The Anglo-American philosopher, Stephen Toulmin, has just died, aged 87.   One of the areas to which he made major contributions was argumentation, the theory of argument, and his work found and finds application not only in philosophy but in computer science.    

For instance, under the direction of John Fox, the Advanced Computation Laboratory at Europe’s largest medical research charity, Cancer Research UK (formerly, the Imperial Cancer Research Fund) applied Toulmin’s model of argument in computer systems they built and deployed in the 1990s to handle conflicting arguments in some domain.  An example was a system for advising medical practitioners with the arguments for and against prescribing a particular drug to a patient with a particular medical history and disease presentation.  One company commercializing these ideas in medicine is Infermed.    Other applications include the automated prediction of chemical properties such as toxicity (see for example, the work of Lhasa Ltd), and dynamic optimization of extraction processes in mining.

S E Toulmin

For me, Toulmin’s most influential work was was his book Cosmopolis, which identified and deconstructed the main biases evident in contemporary western culture since the work of Descartes:

  • A bias for the written over the oral
  • A bias for the universal over the particular
  • A bias for the general over the local
  • A bias for the timeless over the timely.

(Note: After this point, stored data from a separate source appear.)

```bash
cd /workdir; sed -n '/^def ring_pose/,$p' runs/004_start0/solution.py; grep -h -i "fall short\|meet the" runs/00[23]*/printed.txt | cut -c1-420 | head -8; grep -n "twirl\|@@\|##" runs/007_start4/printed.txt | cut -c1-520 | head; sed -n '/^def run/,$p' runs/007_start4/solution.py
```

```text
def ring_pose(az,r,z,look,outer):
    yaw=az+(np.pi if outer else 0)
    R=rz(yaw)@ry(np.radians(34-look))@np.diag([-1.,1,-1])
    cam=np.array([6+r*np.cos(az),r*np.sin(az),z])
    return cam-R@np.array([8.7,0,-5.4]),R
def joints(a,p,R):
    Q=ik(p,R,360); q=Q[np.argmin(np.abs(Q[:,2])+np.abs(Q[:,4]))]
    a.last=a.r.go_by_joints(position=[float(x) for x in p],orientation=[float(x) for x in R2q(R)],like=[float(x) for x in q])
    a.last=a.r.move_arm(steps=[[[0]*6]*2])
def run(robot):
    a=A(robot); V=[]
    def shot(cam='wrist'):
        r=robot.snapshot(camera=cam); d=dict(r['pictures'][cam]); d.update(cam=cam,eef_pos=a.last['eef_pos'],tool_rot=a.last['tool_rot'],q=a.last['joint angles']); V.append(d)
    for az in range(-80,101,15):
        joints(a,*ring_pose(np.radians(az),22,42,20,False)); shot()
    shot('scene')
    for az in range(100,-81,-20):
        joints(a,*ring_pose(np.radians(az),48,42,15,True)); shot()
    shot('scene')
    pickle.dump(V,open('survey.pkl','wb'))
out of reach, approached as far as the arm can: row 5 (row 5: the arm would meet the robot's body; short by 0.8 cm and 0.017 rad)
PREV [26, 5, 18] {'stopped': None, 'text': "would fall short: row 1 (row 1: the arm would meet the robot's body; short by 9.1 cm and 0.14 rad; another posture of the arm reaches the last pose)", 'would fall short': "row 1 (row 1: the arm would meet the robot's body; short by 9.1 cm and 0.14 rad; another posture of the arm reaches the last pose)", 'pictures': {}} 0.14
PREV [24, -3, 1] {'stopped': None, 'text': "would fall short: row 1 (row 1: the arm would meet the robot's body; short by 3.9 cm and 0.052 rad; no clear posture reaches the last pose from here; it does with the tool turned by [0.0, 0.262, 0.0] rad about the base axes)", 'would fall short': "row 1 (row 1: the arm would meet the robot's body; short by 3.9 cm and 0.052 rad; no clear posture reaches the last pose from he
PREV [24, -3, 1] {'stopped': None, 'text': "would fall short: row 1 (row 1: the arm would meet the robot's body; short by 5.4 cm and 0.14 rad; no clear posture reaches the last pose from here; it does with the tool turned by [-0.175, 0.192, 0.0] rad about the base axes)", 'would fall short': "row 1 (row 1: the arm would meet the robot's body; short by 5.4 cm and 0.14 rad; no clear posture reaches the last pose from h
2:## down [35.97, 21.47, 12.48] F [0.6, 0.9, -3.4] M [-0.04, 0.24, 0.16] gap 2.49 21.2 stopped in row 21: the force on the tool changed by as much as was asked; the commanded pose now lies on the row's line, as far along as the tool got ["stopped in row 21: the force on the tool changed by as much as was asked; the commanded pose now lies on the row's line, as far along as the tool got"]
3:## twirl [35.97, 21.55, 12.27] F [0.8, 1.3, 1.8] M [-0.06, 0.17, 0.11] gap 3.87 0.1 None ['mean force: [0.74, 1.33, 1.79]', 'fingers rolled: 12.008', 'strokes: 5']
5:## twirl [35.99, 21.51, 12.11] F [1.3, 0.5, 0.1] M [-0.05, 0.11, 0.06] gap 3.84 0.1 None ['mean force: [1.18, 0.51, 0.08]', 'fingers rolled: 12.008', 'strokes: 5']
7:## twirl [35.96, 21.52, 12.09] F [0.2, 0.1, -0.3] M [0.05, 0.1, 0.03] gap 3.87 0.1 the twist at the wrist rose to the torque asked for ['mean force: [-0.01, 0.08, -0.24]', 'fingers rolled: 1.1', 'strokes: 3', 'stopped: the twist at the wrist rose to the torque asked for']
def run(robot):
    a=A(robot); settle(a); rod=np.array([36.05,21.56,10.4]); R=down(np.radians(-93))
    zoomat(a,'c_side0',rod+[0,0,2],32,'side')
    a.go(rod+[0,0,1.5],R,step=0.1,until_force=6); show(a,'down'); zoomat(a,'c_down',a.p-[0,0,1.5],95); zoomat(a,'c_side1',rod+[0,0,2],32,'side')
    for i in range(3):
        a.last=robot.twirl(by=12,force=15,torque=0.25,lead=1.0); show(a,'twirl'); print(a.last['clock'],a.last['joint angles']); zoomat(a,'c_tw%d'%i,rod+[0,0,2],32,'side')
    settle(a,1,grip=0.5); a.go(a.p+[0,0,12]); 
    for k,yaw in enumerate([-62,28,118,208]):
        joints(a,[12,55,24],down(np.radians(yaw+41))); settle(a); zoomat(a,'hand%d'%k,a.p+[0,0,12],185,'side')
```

Formal logic as a theory of human reasoning can be seen as example of these biases at work. In contrast, argumentation theory attempts to reclaim the theory of reasoning from formal logic with an approach able to deal with conflicts and gaps, and with special cases, and less subject to such biases.    Norm’s dispute with Larry Teabag is a recent example of resistance to the puritanical, Descartian desire to impose abstract formalisms onto practical reasoning quite contrary to local and particular sense.

Another instance of Descartian autism is the widespread deletion of economic history from gradaute programs in economics and the associated priviliging of deductive reasoning in abstract mathematical models over other forms of argument (eg, narrative accounts, laboratory and field experiments, field samples and surveys, computer simulation, etc) in economic theory.  One consequence of this autism is the Great Moral Failure of Macroeconomics in the Great World Recession of 2008-onwards.

References:

S. E. Toulmin [1958]:  The Uses of Argument.  Cambridge, UK: Cambridge University Press. 

S. E. Toulmin [1990]: Cosmopolis:  The Hidden Agenda of Modernity.  Chicago, IL, USA: University of Chicago Press.